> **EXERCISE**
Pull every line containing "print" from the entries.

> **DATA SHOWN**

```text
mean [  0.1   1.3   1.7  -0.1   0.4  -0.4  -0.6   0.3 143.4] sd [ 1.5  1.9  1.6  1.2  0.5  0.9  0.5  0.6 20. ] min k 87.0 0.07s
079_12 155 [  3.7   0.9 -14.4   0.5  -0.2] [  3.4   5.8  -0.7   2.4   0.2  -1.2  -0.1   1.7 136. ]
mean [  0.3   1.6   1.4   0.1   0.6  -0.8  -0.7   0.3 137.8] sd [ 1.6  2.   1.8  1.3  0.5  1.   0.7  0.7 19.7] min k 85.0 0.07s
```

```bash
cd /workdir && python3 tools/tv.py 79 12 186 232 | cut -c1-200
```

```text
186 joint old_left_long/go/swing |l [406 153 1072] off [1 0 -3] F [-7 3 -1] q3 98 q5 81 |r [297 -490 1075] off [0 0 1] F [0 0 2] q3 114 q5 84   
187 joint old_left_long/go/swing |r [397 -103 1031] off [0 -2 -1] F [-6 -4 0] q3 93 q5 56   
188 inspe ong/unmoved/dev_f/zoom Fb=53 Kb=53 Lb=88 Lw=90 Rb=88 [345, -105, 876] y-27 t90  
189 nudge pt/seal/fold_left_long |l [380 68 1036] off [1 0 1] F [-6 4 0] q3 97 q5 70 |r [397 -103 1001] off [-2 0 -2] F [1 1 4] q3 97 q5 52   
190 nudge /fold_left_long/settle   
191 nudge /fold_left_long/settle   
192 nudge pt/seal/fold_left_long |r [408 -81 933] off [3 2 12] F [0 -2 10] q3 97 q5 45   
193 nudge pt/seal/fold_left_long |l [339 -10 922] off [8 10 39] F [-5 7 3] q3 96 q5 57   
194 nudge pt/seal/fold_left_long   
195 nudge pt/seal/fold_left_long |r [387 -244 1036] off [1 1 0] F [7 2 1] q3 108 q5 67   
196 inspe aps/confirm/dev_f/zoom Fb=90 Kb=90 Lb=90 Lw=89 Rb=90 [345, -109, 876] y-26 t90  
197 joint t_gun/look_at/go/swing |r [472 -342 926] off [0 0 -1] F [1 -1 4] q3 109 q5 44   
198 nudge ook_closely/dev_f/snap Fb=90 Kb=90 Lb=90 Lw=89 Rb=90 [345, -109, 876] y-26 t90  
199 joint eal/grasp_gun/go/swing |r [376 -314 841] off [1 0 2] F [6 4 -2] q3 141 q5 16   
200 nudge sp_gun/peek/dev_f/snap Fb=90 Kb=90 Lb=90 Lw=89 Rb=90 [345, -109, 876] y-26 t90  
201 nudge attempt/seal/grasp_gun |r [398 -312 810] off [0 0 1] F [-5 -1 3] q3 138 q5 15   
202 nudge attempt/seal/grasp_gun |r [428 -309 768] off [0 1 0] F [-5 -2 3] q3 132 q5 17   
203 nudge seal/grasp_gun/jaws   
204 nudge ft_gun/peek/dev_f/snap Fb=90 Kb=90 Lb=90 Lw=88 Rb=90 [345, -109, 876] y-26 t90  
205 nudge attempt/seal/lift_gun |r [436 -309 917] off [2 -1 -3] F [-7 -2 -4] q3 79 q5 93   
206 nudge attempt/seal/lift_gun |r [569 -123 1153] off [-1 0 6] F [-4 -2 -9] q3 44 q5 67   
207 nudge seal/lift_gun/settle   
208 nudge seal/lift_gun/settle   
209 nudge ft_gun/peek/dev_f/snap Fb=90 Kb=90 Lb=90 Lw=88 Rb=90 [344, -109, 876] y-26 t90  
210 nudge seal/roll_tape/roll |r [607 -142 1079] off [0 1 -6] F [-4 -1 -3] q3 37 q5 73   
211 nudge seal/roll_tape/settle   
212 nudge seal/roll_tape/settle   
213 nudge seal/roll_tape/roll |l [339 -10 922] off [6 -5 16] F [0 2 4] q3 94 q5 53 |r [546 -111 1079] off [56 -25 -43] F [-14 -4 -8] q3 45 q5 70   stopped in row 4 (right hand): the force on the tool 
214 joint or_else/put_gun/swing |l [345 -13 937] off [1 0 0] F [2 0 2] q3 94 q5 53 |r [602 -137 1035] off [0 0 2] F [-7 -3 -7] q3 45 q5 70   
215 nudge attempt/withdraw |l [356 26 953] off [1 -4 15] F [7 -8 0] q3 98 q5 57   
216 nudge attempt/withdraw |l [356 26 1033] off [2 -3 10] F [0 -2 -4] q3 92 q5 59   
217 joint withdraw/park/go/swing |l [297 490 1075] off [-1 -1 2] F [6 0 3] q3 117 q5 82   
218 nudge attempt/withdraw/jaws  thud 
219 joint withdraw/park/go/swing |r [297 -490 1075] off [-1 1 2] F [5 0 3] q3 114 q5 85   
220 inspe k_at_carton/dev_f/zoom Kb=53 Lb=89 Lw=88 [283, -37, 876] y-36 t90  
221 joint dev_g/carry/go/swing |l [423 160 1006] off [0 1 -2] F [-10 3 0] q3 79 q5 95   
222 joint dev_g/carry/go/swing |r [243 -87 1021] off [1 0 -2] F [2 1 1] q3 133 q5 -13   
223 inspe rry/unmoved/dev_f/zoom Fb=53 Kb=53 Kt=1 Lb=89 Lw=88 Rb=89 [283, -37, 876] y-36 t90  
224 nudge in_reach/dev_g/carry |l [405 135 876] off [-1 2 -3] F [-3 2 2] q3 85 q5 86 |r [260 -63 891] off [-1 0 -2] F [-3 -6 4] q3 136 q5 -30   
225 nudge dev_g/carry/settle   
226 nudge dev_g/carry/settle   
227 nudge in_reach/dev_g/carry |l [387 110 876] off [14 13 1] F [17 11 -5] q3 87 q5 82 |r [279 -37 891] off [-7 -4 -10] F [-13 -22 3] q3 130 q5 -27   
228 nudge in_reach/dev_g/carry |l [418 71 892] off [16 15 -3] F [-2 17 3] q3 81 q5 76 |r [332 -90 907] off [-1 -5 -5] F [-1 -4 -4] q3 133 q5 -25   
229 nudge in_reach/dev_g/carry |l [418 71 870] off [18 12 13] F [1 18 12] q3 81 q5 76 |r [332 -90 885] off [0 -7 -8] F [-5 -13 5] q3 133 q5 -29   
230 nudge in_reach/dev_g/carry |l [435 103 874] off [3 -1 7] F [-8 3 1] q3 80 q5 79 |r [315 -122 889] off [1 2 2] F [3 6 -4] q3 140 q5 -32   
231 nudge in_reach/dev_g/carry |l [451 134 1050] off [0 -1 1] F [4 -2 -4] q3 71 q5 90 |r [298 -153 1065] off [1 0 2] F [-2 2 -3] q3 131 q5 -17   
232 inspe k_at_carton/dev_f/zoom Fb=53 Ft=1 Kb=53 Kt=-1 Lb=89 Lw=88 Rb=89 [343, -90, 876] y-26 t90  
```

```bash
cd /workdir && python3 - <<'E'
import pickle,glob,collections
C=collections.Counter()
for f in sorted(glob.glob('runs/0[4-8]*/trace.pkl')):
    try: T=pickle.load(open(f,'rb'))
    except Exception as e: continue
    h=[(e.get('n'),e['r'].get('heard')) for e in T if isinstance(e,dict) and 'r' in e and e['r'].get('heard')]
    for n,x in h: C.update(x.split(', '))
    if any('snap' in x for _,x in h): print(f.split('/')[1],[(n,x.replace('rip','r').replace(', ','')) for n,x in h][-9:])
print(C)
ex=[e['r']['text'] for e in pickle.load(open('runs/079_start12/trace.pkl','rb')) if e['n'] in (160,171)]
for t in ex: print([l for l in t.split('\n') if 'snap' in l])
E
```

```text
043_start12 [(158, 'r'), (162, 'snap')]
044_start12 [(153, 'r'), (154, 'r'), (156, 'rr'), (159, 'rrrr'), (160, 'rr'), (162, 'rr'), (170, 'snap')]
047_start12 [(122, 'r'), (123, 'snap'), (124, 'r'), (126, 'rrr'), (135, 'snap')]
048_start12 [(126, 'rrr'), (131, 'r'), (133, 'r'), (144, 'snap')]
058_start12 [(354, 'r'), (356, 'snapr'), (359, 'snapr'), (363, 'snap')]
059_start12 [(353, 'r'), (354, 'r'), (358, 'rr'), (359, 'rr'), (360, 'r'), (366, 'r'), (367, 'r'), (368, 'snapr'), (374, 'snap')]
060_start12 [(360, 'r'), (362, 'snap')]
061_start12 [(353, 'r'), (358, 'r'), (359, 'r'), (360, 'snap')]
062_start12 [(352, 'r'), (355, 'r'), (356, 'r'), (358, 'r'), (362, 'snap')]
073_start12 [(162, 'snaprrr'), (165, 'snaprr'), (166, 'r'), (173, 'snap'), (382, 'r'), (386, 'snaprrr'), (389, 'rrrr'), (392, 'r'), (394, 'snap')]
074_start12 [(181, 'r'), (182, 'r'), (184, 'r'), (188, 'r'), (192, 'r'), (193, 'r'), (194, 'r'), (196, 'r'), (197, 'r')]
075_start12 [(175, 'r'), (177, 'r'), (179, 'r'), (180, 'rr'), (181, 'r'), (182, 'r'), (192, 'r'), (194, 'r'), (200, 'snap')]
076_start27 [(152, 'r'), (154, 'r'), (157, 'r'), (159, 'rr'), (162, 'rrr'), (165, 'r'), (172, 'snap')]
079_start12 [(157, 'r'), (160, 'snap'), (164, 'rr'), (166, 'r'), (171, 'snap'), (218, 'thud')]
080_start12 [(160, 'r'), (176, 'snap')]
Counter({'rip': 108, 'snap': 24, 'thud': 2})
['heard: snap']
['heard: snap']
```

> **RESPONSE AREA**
    if any('snap' in x for _,x in h): print(f.split('/')[1],[(n,x.replace('rip','r').replace(', ','')) for n,x in h][-9:])
print(C)
for t in ex: print([l for l in t.split('\n') if 'snap' in l])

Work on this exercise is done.